The human tragedy brought about by Super Typhoon Yolanda has resulted in an outpouring of sympathy from companies and individuals who have been donating to various humanitarian and government agencies. The Bureau of Internal Revenue (BIR) has commented on the taxes due on donations.  To be sure, many companies are aware of the implications of donor’s tax, the value-added tax (VAT), and the deductibility of donations. But lest the BIR be “misunderstood” for enforcing the law, some details should be provided on these laws, rules and regulations which govern donor’s tax, and other tax implications of donations. Moving from there, maybe some of these rules can be reconsidered in the light of the current state of national calamity.

The general law is that a donor’s tax of 30 percent of the net gift is imposed on donations made to a stranger.  A stranger is anyone who IS NOT a brother, sister (whether by whole or half-blood), spouse, ancestor and lineal descendant, or relative by consanguinity in the collateral line within the fourth degree of relationship).
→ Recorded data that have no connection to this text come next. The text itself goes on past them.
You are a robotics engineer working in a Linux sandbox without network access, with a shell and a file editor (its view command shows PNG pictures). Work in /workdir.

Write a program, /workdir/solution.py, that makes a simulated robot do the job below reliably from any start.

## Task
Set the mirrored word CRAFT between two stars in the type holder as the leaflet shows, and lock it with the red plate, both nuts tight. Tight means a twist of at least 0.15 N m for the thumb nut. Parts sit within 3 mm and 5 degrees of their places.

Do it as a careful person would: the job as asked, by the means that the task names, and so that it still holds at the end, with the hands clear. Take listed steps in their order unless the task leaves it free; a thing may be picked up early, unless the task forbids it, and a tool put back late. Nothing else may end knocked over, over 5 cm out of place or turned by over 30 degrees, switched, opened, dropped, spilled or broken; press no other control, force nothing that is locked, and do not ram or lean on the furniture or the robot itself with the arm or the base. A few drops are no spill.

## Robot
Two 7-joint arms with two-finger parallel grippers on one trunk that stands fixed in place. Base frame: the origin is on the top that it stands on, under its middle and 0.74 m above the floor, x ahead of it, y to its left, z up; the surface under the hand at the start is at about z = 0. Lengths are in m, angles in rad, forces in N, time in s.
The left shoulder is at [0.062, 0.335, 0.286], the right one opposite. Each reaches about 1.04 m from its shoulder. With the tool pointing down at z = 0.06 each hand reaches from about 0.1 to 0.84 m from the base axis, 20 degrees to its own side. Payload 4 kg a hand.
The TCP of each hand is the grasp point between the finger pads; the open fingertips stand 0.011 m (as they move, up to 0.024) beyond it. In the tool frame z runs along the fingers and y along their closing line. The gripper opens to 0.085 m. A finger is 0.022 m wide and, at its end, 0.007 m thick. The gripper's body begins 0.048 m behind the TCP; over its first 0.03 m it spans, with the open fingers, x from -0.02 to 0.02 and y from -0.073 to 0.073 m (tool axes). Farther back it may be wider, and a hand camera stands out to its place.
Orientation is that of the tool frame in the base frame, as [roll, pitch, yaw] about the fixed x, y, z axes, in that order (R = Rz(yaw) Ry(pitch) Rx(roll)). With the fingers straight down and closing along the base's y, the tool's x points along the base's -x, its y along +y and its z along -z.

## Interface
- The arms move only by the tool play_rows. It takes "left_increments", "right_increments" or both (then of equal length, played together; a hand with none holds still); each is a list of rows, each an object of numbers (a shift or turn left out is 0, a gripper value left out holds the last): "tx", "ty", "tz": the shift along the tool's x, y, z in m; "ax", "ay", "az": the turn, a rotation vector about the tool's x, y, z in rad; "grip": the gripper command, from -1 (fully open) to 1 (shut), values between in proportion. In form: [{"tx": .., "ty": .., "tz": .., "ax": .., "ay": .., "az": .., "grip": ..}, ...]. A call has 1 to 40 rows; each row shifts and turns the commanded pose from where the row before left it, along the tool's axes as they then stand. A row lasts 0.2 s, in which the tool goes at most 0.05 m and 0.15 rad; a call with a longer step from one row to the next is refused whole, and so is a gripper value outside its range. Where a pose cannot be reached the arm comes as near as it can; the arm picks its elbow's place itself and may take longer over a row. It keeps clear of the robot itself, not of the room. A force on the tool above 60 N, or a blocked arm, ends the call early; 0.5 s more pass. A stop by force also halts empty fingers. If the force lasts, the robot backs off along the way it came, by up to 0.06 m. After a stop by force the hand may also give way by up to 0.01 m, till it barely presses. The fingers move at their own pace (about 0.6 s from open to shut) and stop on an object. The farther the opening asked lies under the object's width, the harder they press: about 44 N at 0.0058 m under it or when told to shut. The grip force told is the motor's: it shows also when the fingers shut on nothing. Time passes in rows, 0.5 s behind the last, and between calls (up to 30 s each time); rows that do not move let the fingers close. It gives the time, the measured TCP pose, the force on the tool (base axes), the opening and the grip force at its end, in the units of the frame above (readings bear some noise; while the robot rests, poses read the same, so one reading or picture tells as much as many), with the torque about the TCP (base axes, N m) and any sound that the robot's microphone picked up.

On the other hand, any donation above P100,000 made to a “non-stranger” is subject to a donor’s tax at rates provided in the Tax Code.

Now that we have cleared that hurdle, the following donations made by either residents, or non-residents who are not citizens of the Philippines, are exempt from donor’s tax:

1. Gifts made to or for the use of the National Government or any entity created by any of its agencies which is not conducted for profit, or to any political subdivision of the said Government, including government owned and/or controlled corporations.  Examples of said entities are the National Disaster Risk Reduction and Management Council under Republic Act (RA) No. 10121, and Department of Social Welfare and Development.  NOTE, however, that the BIR requires that a BIR Ruling should be issued on a per transaction and case to case basis (BIR Ruling No. 165-12, 09 March 2012).

2. Gifts in favor of an educational and/or charitable, religious, cultural or social welfare corporation, institution, accredited nongovernment organization, trust or philanthropic organization or research institution or organization, collectively referred to as NGOs, provided that these are qualified donee institutions (i.e., they have a BIR Certificate of Registration/Ruling confirming their tax exempt status, and acknowledging their accreditation with the Philippine Council for NGO Certification, Inc.).  NOTE that the donations have to be used specifically for one or more of the purposes for which the donee entity was created or organized.  In the context of aid to victims of the super typhoon, these purposes would probably be “charitable activities” and “social welfare purposes”.  NOTE FURTHER that under Revenue Memorandum Order No. 20-2013, existing certificates of registration/rulings issued by the BIR prior to 30 June 2012 have to be “revalidated” before 31 December 2013.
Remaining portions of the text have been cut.